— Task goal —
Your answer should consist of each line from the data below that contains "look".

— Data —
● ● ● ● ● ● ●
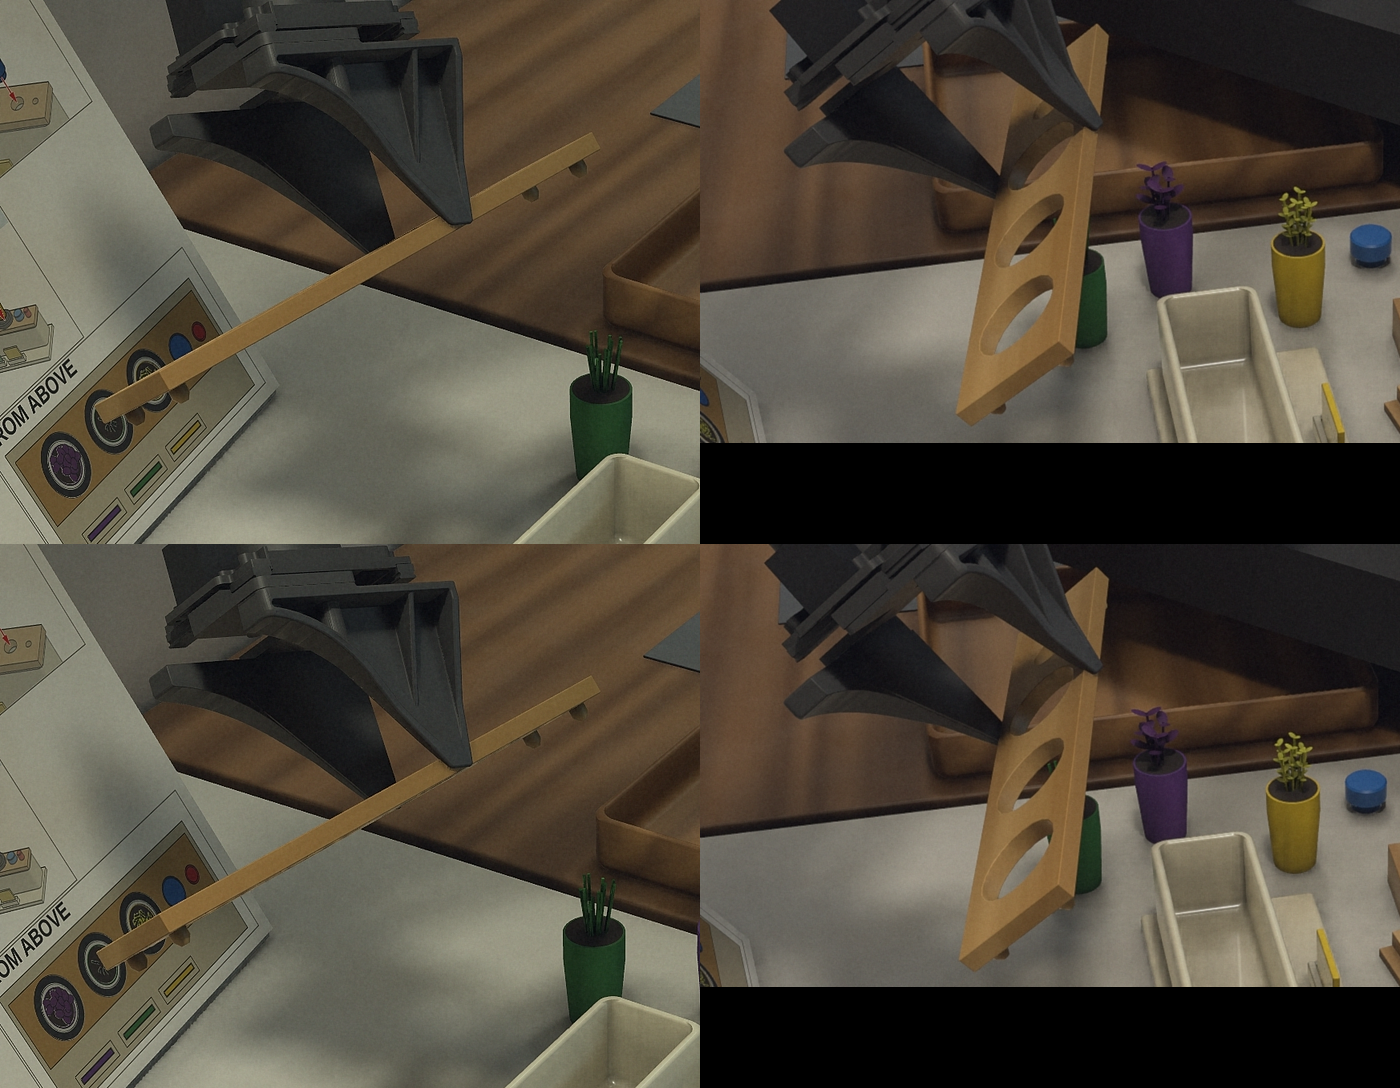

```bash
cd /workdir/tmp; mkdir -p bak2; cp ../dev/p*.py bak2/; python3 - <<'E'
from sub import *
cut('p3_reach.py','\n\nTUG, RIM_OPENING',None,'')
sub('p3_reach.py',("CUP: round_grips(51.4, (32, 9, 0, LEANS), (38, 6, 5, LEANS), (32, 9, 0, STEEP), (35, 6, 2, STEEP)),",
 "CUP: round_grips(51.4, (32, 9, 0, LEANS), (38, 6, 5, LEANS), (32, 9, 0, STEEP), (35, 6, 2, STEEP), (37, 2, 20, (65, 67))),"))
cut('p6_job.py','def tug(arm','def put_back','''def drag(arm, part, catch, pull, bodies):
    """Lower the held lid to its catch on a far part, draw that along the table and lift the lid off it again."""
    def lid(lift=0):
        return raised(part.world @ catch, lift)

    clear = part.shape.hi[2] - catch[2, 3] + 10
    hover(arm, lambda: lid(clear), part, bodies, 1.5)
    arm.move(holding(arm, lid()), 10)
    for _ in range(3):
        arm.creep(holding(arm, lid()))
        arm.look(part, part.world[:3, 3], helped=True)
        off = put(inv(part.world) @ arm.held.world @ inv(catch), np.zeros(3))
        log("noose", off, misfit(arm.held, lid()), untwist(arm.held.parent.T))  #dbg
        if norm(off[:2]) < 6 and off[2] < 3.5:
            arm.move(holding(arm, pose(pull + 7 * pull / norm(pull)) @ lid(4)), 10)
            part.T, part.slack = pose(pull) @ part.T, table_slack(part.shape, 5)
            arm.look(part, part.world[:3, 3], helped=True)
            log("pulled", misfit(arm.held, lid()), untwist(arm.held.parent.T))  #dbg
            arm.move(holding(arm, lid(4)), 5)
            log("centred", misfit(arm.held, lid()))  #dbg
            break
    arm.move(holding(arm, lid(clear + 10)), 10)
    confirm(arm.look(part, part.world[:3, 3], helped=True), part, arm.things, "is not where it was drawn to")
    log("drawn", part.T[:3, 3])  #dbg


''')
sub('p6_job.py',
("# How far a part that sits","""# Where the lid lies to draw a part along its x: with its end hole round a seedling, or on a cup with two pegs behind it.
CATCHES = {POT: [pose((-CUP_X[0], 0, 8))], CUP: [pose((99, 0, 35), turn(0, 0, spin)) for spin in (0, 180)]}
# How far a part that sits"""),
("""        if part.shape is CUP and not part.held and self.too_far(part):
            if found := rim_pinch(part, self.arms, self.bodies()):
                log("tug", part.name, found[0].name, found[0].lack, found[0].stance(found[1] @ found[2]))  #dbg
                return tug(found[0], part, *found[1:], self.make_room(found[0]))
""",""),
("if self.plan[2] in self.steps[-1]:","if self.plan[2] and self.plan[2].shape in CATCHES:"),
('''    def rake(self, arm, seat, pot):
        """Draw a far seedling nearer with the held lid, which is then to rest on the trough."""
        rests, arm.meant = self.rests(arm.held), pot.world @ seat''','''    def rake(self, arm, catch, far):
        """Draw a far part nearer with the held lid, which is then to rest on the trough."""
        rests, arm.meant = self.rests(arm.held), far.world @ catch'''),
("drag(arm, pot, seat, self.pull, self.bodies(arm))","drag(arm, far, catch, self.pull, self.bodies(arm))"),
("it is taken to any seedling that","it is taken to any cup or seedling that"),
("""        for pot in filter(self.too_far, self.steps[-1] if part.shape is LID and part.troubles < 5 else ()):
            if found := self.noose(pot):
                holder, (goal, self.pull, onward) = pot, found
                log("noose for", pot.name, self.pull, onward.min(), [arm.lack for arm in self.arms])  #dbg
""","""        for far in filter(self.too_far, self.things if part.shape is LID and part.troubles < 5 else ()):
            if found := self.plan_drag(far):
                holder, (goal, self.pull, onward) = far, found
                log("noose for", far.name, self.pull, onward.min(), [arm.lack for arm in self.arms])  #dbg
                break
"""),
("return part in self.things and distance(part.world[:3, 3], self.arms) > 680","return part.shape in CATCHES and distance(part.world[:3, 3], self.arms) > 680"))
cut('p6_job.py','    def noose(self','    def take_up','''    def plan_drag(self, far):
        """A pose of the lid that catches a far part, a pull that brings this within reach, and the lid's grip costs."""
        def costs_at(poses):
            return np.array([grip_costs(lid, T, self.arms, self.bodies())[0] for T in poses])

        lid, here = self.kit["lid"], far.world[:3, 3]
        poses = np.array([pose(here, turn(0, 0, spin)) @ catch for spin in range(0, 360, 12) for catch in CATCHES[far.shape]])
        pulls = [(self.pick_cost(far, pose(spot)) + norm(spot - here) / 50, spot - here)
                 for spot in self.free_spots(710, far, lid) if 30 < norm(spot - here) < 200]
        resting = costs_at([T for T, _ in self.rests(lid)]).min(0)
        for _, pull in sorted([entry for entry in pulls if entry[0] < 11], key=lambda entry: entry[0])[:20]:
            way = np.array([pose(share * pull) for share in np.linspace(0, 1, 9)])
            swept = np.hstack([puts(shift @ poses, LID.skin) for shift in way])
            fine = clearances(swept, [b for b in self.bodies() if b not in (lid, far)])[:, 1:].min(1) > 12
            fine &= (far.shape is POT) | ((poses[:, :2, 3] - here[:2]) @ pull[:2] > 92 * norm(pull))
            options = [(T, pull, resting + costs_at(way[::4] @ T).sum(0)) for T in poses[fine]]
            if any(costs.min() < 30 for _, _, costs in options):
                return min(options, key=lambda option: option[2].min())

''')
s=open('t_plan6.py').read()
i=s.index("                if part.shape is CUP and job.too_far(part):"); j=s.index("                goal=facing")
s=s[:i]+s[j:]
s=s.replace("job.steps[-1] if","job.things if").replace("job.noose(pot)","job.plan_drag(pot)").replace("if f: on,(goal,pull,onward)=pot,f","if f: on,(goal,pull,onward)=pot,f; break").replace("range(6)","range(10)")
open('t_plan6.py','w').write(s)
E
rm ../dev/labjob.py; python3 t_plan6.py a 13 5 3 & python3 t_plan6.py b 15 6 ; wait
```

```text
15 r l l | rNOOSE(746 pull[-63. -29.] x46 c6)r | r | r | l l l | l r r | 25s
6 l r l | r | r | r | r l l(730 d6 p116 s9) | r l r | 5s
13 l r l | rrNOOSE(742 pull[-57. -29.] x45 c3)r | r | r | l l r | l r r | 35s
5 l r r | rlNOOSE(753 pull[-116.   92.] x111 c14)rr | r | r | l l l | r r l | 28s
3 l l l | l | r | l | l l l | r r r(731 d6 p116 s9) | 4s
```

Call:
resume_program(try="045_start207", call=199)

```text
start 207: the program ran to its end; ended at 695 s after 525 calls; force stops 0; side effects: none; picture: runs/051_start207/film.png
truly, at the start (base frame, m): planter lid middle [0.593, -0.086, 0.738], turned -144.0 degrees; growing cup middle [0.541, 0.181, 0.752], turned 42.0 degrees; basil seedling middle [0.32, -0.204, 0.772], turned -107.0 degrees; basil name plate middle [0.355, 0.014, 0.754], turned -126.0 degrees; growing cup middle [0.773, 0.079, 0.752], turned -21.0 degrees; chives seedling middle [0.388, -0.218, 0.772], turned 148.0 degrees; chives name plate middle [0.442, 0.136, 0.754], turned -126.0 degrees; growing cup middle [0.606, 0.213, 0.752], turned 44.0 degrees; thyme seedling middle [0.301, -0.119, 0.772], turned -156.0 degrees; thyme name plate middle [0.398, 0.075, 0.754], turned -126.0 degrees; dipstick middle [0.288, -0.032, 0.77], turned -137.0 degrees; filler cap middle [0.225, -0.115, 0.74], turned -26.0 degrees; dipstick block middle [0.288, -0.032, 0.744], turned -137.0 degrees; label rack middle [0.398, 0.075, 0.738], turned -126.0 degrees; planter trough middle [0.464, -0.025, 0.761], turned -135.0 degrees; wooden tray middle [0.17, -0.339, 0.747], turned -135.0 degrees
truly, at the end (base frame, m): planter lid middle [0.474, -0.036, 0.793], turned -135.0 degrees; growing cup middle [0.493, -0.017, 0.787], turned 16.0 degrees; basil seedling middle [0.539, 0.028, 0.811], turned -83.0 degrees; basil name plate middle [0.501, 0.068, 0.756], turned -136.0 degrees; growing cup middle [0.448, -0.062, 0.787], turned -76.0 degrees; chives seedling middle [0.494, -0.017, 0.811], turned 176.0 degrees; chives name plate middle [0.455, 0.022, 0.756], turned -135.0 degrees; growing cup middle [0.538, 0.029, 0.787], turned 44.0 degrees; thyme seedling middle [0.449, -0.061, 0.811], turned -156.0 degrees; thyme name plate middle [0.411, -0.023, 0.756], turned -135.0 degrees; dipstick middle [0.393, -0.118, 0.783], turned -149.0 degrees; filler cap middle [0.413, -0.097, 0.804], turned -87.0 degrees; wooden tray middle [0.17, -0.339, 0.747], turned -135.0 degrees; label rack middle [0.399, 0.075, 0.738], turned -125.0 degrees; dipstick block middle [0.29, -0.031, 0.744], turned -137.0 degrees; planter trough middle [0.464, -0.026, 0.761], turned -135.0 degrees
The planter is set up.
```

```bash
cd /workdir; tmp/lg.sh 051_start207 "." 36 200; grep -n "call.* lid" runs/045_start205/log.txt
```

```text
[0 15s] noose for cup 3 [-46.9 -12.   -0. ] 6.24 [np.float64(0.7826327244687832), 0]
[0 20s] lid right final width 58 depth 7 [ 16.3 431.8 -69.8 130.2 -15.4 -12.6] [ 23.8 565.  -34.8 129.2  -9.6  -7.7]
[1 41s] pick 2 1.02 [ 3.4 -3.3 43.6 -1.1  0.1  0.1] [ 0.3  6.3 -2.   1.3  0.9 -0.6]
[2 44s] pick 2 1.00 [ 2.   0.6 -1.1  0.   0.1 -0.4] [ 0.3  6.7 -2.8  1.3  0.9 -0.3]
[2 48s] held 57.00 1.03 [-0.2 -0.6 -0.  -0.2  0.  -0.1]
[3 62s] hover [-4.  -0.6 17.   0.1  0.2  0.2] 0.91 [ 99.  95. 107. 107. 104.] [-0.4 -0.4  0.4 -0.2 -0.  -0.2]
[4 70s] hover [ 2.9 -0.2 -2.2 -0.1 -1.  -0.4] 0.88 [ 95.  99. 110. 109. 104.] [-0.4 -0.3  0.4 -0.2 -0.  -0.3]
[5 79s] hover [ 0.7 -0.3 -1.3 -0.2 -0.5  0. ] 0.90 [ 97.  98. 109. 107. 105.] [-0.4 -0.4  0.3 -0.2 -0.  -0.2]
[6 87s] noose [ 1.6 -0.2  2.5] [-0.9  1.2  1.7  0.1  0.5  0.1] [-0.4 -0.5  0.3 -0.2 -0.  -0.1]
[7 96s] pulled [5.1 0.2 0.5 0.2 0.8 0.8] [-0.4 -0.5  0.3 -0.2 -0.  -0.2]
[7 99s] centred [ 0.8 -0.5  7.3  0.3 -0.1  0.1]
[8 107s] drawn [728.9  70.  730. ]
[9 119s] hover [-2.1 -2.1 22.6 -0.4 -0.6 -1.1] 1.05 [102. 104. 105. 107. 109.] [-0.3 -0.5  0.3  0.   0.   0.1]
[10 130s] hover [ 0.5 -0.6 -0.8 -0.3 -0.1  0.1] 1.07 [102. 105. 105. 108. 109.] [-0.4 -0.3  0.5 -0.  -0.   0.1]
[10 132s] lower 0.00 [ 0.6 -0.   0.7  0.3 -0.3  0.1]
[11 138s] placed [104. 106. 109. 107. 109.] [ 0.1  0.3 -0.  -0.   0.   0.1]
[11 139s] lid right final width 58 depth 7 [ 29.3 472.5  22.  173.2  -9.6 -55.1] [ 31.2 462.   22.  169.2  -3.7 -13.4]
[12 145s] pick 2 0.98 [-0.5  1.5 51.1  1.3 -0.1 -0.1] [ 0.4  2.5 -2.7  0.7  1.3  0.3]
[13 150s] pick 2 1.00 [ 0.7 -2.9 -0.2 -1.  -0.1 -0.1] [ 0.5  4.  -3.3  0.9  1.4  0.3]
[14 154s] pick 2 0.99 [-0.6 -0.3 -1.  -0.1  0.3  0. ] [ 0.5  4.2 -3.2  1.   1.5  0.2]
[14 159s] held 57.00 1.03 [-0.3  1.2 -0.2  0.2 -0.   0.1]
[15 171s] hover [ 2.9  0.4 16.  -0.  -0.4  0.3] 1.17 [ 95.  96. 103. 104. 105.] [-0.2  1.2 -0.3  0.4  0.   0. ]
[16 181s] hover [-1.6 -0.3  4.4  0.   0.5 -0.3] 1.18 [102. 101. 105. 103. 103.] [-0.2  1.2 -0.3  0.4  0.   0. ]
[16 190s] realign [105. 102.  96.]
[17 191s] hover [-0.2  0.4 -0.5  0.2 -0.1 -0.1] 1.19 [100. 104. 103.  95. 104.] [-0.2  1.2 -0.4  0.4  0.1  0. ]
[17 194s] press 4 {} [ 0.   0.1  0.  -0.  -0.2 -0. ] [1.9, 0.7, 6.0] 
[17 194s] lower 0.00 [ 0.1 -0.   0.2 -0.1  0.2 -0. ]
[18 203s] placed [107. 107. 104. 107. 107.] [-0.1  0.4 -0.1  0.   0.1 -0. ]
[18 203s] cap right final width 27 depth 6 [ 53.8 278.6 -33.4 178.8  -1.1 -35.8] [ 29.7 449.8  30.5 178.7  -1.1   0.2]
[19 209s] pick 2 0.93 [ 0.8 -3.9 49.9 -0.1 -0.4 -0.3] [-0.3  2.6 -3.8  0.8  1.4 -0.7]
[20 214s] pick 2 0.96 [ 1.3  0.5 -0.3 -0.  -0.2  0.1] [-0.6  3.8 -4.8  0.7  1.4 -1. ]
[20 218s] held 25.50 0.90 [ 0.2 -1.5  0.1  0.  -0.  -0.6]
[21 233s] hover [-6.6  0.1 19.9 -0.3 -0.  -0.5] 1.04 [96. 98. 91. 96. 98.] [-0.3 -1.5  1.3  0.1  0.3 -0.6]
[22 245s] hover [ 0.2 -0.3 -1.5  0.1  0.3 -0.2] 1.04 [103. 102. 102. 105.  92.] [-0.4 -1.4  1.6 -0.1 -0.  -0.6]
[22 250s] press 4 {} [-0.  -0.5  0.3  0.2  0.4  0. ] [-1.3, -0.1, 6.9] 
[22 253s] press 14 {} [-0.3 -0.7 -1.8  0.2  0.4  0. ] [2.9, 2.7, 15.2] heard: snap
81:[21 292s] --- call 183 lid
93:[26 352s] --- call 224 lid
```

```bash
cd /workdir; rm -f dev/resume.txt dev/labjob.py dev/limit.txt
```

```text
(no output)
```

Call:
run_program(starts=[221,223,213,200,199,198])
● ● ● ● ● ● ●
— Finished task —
        arm.look(part, part.world[:3, 3], helped=True)
            arm.look(part, part.world[:3, 3], helped=True)
    confirm(arm.look(part, part.world[:3, 3], helped=True), part, arm.things, "is not where it was drawn to")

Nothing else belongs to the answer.